Yenidze
Yenidze is a former cigarette factory building in Dresden, Saxony, Germany built between 1907 and 1909. Today, it is used today as an office building. It is notable for its Orientalizing exterior design which borrows design elements from mosques.
The Yenidze Tobacco and Cigarette Factory (German: Orientalische Tabak- und Zigarettenfabrik Yenidze) was a tobacco company started by the Jewish entrepreneur Hugo Zietz, which imported tobacco from Ottoman Yenidze, Thrace (modern Genisea, Greece).
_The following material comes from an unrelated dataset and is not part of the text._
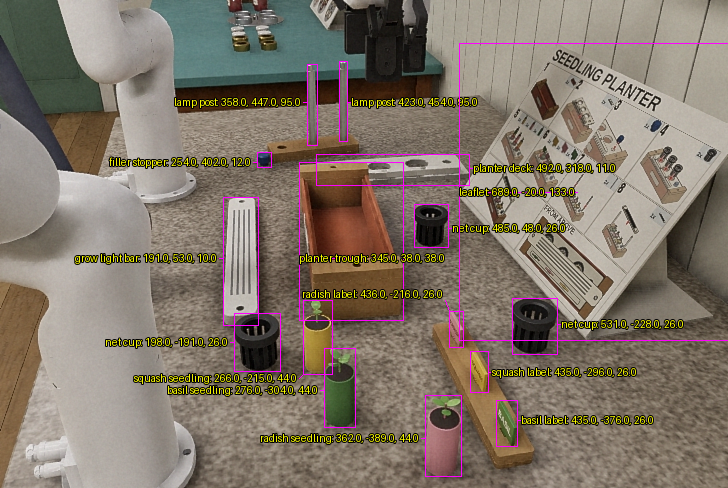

The "Oriental" style of architecture recalled the exotic origins of the Oriental tobaccos it processed and functioned as advertising for the firm.[1][2] It has 600 windows of various styles; the dome is 20m high.
The architect Martin Hammitzsch designed the building in 1907. It has large, colored dome chimneys which resemble minarets. It was sometimes referred to as the "tobacco mosque" (German: Tabakmoschee), a term which is no longer officially used as the building is not a mosque. It is a unique historical feature of the city of Dresden.
The building was restored in 1996 and is now an office building.
References
- ↑ Annemarie Jaeggi, Fagus: Industrial Culture from Werkbund to Bauhaus, 2000, ISBN 1568981759, p. 41
- ↑ "Cigarettes Mosque - Aljazeera Arabic".